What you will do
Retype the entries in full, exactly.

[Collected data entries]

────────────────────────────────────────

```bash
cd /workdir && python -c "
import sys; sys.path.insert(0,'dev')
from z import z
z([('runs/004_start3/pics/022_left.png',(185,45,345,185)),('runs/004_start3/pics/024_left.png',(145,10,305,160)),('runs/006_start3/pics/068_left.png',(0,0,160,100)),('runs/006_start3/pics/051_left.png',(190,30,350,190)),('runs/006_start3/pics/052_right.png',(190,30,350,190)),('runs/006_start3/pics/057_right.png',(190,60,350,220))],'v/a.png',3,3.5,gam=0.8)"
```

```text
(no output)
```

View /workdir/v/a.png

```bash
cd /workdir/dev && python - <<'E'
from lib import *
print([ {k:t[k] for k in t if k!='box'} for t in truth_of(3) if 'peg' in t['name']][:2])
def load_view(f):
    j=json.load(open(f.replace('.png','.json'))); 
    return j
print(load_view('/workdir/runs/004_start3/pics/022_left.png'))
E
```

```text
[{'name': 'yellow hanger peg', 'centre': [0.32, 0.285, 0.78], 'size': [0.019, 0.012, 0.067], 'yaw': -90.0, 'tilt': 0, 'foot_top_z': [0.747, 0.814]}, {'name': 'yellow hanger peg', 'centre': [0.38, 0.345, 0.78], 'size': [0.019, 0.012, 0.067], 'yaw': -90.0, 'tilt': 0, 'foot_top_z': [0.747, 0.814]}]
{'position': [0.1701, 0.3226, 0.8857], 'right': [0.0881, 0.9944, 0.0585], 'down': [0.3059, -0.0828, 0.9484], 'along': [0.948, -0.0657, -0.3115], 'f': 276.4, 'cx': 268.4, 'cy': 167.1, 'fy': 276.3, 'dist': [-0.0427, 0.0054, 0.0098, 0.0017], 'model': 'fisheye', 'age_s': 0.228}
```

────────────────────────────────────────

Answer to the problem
```bash
cd /workdir && python -c "
import sys; sys.path.insert(0,'dev')
from z import z
z([('runs/004_start3/pics/022_left.png',(185,45,345,185)),('runs/004_start3/pics/024_left.png',(145,10,305,160)),('runs/006_start3/pics/068_left.png',(0,0,160,100)),('runs/006_start3/pics/051_left.png',(190,30,350,190)),('runs/006_start3/pics/052_right.png',(190,30,350,190)),('runs/006_start3/pics/057_right.png',(190,60,350,220))],'v/a.png',3,3.5,gam=0.8)"
```

```text
(no output)
```

View /workdir/v/a.png

```bash
cd /workdir/dev && python - <<'E'
from lib import *
print([ {k:t[k] for k in t if k!='box'} for t in truth_of(3) if 'peg' in t['name']][:2])
def load_view(f):
    j=json.load(open(f.replace('.png','.json'))); 
    return j
print(load_view('/workdir/runs/004_start3/pics/022_left.png'))
E
```

```text
[{'name': 'yellow hanger peg', 'centre': [0.32, 0.285, 0.78], 'size': [0.019, 0.012, 0.067], 'yaw': -90.0, 'tilt': 0, 'foot_top_z': [0.747, 0.814]}, {'name': 'yellow hanger peg', 'centre': [0.38, 0.345, 0.78], 'size': [0.019, 0.012, 0.067], 'yaw': -90.0, 'tilt': 0, 'foot_top_z': [0.747, 0.814]}]
{'position': [0.1701, 0.3226, 0.8857], 'right': [0.0881, 0.9944, 0.0585], 'down': [0.3059, -0.0828, 0.9484], 'along': [0.948, -0.0657, -0.3115], 'f': 276.4, 'cx': 268.4, 'cy': 167.1, 'fy': 276.3, 'dist': [-0.0427, 0.0054, 0.0098, 0.0017], 'model': 'fisheye', 'age_s': 0.228}
```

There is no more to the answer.